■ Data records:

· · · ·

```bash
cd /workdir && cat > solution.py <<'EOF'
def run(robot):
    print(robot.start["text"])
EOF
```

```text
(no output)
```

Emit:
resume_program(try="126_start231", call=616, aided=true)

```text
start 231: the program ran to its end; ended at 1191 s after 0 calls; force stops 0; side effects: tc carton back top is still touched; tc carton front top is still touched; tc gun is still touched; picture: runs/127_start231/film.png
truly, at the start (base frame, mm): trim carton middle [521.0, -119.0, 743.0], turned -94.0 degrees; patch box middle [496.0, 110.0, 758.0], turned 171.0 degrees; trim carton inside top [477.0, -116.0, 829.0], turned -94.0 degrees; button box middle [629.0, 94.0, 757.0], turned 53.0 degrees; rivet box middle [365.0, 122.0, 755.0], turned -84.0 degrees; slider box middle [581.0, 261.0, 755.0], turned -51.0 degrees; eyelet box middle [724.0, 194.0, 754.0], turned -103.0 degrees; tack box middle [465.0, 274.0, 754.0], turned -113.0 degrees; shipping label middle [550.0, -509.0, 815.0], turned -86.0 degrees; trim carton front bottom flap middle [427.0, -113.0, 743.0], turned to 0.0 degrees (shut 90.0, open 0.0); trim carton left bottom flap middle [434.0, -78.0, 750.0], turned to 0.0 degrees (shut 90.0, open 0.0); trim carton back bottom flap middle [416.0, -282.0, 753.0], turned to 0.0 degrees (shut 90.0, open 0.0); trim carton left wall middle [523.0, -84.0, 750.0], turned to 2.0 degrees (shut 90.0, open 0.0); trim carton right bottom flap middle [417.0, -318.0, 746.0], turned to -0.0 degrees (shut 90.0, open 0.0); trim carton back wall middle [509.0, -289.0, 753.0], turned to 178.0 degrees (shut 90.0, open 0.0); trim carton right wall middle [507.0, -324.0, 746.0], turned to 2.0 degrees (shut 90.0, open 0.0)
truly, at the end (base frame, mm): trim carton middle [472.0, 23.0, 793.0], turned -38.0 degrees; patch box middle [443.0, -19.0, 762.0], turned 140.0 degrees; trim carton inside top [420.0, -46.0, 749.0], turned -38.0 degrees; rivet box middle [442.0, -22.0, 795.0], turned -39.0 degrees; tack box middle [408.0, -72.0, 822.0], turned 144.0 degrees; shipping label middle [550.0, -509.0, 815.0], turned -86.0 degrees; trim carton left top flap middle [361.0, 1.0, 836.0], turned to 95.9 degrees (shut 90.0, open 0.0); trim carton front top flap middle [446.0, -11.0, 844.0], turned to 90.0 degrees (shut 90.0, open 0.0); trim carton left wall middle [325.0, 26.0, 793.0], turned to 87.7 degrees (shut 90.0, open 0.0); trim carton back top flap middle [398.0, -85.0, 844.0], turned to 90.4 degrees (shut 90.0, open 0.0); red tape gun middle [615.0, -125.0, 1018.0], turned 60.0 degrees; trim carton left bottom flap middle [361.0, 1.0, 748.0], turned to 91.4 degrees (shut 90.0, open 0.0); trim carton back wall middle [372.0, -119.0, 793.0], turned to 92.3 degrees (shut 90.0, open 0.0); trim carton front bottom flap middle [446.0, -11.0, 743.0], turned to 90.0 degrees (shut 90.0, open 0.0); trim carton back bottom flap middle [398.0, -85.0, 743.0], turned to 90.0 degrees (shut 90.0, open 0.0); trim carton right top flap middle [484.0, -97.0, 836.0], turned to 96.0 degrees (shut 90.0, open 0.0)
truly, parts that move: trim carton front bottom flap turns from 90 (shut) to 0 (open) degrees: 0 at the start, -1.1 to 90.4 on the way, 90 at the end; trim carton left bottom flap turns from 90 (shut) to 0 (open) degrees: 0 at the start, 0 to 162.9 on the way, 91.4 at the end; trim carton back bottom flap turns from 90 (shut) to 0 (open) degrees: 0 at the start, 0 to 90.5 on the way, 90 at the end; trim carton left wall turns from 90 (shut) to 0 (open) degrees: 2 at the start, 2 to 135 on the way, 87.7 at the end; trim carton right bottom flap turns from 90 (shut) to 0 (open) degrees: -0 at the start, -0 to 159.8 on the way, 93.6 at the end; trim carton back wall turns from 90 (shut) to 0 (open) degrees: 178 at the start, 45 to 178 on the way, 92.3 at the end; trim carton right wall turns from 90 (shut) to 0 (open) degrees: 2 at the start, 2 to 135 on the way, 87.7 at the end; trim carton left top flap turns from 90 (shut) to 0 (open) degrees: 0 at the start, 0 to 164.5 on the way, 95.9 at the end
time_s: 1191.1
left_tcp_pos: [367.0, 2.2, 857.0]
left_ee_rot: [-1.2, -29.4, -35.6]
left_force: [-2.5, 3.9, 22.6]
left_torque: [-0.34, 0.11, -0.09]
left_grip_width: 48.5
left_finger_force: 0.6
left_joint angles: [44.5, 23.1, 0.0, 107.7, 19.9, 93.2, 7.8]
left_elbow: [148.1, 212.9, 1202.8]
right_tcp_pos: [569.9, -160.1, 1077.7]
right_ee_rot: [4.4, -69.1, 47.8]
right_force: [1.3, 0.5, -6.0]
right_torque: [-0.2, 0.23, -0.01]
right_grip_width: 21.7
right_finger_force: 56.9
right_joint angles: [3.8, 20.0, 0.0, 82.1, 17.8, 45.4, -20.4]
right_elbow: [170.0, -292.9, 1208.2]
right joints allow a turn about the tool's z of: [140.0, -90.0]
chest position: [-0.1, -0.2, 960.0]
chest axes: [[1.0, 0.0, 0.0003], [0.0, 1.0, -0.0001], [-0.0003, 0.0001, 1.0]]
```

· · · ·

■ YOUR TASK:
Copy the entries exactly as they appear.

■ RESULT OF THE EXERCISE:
```bash
cd /workdir && cat > solution.py <<'EOF'
def run(robot):
    print(robot.start["text"])
EOF
```

```text
(no output)
```

Emit:
resume_program(try="126_start231", call=616, aided=true)

```text
start 231: the program ran to its end; ended at 1191 s after 0 calls; force stops 0; side effects: tc carton back top is still touched; tc carton front top is still touched; tc gun is still touched; picture: runs/127_start231/film.png
truly, at the start (base frame, mm): trim carton middle [521.0, -119.0, 743.0], turned -94.0 degrees; patch box middle [496.0, 110.0, 758.0], turned 171.0 degrees; trim carton inside top [477.0, -116.0, 829.0], turned -94.0 degrees; button box middle [629.0, 94.0, 757.0], turned 53.0 degrees; rivet box middle [365.0, 122.0, 755.0], turned -84.0 degrees; slider box middle [581.0, 261.0, 755.0], turned -51.0 degrees; eyelet box middle [724.0, 194.0, 754.0], turned -103.0 degrees; tack box middle [465.0, 274.0, 754.0], turned -113.0 degrees; shipping label middle [550.0, -509.0, 815.0], turned -86.0 degrees; trim carton front bottom flap middle [427.0, -113.0, 743.0], turned to 0.0 degrees (shut 90.0, open 0.0); trim carton left bottom flap middle [434.0, -78.0, 750.0], turned to 0.0 degrees (shut 90.0, open 0.0); trim carton back bottom flap middle [416.0, -282.0, 753.0], turned to 0.0 degrees (shut 90.0, open 0.0); trim carton left wall middle [523.0, -84.0, 750.0], turned to 2.0 degrees (shut 90.0, open 0.0); trim carton right bottom flap middle [417.0, -318.0, 746.0], turned to -0.0 degrees (shut 90.0, open 0.0); trim carton back wall middle [509.0, -289.0, 753.0], turned to 178.0 degrees (shut 90.0, open 0.0); trim carton right wall middle [507.0, -324.0, 746.0], turned to 2.0 degrees (shut 90.0, open 0.0)
truly, at the end (base frame, mm): trim carton middle [472.0, 23.0, 793.0], turned -38.0 degrees; patch box middle [443.0, -19.0, 762.0], turned 140.0 degrees; trim carton inside top [420.0, -46.0, 749.0], turned -38.0 degrees; rivet box middle [442.0, -22.0, 795.0], turned -39.0 degrees; tack box middle [408.0, -72.0, 822.0], turned 144.0 degrees; shipping label middle [550.0, -509.0, 815.0], turned -86.0 degrees; trim carton left top flap middle [361.0, 1.0, 836.0], turned to 95.9 degrees (shut 90.0, open 0.0); trim carton front top flap middle [446.0, -11.0, 844.0], turned to 90.0 degrees (shut 90.0, open 0.0); trim carton left wall middle [325.0, 26.0, 793.0], turned to 87.7 degrees (shut 90.0, open 0.0); trim carton back top flap middle [398.0, -85.0, 844.0], turned to 90.4 degrees (shut 90.0, open 0.0); red tape gun middle [615.0, -125.0, 1018.0], turned 60.0 degrees; trim carton left bottom flap middle [361.0, 1.0, 748.0], turned to 91.4 degrees (shut 90.0, open 0.0); trim carton back wall middle [372.0, -119.0, 793.0], turned to 92.3 degrees (shut 90.0, open 0.0); trim carton front bottom flap middle [446.0, -11.0, 743.0], turned to 90.0 degrees (shut 90.0, open 0.0); trim carton back bottom flap middle [398.0, -85.0, 743.0], turned to 90.0 degrees (shut 90.0, open 0.0); trim carton right top flap middle [484.0, -97.0, 836.0], turned to 96.0 degrees (shut 90.0, open 0.0)
truly, parts that move: trim carton front bottom flap turns from 90 (shut) to 0 (open) degrees: 0 at the start, -1.1 to 90.4 on the way, 90 at the end; trim carton left bottom flap turns from 90 (shut) to 0 (open) degrees: 0 at the start, 0 to 162.9 on the way, 91.4 at the end; trim carton back bottom flap turns from 90 (shut) to 0 (open) degrees: 0 at the start, 0 to 90.5 on the way, 90 at the end; trim carton left wall turns from 90 (shut) to 0 (open) degrees: 2 at the start, 2 to 135 on the way, 87.7 at the end; trim carton right bottom flap turns from 90 (shut) to 0 (open) degrees: -0 at the start, -0 to 159.8 on the way, 93.6 at the end; trim carton back wall turns from 90 (shut) to 0 (open) degrees: 178 at the start, 45 to 178 on the way, 92.3 at the end; trim carton right wall turns from 90 (shut) to 0 (open) degrees: 2 at the start, 2 to 135 on the way, 87.7 at the end; trim carton left top flap turns from 90 (shut) to 0 (open) degrees: 0 at the start, 0 to 164.5 on the way, 95.9 at the end
time_s: 1191.1
left_tcp_pos: [367.0, 2.2, 857.0]
left_ee_rot: [-1.2, -29.4, -35.6]
left_force: [-2.5, 3.9, 22.6]
left_torque: [-0.34, 0.11, -0.09]
left_grip_width: 48.5
left_finger_force: 0.6
left_joint angles: [44.5, 23.1, 0.0, 107.7, 19.9, 93.2, 7.8]
left_elbow: [148.1, 212.9, 1202.8]
right_tcp_pos: [569.9, -160.1, 1077.7]
right_ee_rot: [4.4, -69.1, 47.8]
right_force: [1.3, 0.5, -6.0]
right_torque: [-0.2, 0.23, -0.01]
right_grip_width: 21.7
right_finger_force: 56.9
right_joint angles: [3.8, 20.0, 0.0, 82.1, 17.8, 45.4, -20.4]
right_elbow: [170.0, -292.9, 1208.2]
right joints allow a turn about the tool's z of: [140.0, -90.0]
chest position: [-0.1, -0.2, 960.0]
chest axes: [[1.0, 0.0, 0.0003], [0.0, 1.0, -0.0001], [-0.0003, 0.0001, 1.0]]
```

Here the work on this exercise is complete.